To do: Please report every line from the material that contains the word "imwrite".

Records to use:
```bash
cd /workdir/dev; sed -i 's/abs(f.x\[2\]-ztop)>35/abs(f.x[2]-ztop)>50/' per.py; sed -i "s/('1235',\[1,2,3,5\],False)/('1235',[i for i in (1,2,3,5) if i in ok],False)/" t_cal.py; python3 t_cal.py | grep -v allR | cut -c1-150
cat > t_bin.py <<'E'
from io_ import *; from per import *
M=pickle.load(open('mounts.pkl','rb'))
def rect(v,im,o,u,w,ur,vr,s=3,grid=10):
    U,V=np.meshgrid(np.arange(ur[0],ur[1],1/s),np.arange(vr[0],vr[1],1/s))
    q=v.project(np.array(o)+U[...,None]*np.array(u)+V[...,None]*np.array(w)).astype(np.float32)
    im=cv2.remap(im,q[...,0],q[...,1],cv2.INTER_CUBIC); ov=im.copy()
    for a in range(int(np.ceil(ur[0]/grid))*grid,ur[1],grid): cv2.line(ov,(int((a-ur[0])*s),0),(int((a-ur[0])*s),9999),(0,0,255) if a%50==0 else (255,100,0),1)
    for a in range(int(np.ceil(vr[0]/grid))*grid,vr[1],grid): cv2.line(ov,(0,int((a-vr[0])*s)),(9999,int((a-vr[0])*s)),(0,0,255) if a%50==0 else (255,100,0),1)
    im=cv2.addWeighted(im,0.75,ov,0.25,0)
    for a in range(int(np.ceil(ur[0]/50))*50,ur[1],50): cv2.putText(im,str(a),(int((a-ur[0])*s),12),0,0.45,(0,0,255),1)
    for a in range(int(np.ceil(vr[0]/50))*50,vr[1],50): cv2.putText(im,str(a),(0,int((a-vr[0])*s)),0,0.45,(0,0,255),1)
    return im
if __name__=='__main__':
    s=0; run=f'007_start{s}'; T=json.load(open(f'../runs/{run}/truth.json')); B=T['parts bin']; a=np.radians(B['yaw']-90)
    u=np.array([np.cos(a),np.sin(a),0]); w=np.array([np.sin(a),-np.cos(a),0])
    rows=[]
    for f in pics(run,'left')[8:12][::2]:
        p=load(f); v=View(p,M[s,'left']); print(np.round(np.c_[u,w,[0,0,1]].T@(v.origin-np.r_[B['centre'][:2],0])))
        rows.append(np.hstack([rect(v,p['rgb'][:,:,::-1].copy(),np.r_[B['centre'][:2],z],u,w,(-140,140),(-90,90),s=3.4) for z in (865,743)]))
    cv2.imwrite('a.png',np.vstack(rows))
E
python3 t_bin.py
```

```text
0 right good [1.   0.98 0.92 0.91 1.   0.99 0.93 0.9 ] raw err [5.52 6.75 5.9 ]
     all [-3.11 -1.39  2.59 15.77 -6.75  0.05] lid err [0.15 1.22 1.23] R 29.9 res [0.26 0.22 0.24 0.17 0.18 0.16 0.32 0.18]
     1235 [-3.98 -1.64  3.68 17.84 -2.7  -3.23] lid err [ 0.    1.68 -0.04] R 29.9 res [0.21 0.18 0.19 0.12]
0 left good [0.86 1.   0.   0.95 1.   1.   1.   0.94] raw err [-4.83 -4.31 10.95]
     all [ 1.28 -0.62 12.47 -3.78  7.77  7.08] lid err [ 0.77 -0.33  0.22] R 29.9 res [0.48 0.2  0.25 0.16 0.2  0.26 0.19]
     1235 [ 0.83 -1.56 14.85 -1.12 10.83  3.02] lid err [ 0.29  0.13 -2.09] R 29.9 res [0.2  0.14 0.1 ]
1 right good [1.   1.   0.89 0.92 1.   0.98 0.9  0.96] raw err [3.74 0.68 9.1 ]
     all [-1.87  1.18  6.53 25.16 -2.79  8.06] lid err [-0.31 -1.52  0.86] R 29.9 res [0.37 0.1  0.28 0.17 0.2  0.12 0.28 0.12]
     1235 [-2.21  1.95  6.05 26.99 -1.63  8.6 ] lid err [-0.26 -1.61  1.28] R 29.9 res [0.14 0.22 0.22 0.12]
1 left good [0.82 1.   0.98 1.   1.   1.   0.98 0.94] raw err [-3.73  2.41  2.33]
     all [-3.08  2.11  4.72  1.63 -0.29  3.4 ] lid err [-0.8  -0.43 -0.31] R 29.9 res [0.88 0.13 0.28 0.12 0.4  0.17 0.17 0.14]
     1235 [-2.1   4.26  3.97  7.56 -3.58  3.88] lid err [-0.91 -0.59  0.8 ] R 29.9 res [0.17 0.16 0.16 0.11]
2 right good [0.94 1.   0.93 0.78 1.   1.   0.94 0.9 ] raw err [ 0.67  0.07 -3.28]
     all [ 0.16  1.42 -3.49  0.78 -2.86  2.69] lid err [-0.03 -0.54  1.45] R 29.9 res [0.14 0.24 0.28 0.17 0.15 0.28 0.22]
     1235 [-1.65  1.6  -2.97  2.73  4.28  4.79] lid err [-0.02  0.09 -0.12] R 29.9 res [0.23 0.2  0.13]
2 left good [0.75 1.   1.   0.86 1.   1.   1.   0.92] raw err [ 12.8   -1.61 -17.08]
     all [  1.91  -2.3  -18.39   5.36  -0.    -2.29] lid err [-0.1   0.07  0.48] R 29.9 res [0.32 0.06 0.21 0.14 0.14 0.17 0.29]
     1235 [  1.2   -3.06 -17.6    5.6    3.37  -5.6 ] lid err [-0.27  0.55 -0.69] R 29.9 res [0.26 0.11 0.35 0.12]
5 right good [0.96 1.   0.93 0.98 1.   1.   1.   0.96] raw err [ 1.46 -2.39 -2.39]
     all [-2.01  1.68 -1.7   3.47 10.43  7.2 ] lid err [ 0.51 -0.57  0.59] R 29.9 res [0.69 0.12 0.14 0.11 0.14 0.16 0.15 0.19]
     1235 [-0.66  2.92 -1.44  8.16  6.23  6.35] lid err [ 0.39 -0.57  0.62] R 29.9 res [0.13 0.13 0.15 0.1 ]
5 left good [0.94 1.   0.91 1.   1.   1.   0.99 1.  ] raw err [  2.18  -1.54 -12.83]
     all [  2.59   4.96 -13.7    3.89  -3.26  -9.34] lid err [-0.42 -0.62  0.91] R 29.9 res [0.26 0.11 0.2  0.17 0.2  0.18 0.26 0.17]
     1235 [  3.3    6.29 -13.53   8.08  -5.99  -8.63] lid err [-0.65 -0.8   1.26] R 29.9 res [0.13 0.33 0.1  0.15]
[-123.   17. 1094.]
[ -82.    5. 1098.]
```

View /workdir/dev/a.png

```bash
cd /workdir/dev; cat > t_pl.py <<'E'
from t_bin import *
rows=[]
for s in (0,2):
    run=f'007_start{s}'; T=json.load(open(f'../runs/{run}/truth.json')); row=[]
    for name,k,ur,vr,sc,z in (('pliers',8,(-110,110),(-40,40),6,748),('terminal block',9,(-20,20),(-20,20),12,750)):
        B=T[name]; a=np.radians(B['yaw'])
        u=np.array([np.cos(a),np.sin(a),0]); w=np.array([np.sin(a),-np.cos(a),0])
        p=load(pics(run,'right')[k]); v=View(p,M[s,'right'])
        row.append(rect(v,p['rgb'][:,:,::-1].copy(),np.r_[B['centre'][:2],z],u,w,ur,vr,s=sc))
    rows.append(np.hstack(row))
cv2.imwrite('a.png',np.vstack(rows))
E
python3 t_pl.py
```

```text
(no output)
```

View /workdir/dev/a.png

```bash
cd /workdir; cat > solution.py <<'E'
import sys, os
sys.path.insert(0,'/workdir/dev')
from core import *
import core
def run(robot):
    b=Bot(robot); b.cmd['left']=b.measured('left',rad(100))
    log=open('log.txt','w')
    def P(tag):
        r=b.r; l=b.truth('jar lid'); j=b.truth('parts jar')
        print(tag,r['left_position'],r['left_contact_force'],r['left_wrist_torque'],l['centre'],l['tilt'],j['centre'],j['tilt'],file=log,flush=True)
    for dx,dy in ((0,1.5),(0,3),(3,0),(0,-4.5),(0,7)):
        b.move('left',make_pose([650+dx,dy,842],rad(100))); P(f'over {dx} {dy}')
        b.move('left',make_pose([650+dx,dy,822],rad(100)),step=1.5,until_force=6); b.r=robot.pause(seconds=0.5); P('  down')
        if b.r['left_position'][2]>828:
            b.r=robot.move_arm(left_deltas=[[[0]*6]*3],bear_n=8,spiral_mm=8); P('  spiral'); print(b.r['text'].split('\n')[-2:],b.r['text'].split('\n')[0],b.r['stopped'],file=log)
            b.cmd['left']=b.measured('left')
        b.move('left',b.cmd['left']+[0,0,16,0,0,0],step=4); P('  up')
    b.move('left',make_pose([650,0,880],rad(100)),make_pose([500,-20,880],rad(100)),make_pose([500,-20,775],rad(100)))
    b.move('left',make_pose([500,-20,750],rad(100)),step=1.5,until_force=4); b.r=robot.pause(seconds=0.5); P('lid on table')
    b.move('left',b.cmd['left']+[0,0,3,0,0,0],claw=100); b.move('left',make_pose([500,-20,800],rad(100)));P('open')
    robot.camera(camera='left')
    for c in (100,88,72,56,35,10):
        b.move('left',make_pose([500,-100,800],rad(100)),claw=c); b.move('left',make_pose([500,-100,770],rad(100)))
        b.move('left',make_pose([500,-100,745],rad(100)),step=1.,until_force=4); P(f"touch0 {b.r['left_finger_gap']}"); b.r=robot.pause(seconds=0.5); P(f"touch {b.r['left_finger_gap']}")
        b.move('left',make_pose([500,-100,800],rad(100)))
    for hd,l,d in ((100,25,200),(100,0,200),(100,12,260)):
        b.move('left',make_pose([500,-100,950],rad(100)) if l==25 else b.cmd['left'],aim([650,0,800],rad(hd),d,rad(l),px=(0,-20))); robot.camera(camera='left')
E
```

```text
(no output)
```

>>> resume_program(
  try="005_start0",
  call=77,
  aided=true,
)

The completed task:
    cv2.imwrite('a.png',np.vstack(rows))
cv2.imwrite('a.png',np.vstack(rows))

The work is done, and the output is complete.